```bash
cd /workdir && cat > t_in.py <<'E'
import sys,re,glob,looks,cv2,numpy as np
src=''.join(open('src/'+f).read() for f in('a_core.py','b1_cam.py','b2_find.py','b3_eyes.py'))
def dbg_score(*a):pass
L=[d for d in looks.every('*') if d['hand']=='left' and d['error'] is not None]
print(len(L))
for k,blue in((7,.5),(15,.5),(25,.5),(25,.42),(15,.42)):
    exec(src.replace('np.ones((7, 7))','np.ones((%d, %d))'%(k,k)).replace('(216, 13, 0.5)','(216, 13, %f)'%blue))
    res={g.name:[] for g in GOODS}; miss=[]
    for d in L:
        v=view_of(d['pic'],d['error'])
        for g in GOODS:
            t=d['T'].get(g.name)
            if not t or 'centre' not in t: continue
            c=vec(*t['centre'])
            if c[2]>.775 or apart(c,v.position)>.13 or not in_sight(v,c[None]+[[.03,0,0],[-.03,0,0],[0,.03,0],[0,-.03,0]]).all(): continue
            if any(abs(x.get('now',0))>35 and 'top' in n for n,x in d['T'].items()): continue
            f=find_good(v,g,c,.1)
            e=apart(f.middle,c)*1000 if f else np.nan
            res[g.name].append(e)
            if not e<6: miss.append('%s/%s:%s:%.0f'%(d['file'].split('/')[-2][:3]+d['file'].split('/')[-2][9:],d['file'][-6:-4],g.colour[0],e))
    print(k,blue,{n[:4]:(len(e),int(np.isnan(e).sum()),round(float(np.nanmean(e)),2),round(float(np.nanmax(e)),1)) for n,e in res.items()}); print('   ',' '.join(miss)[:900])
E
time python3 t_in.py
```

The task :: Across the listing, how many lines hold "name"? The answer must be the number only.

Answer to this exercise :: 3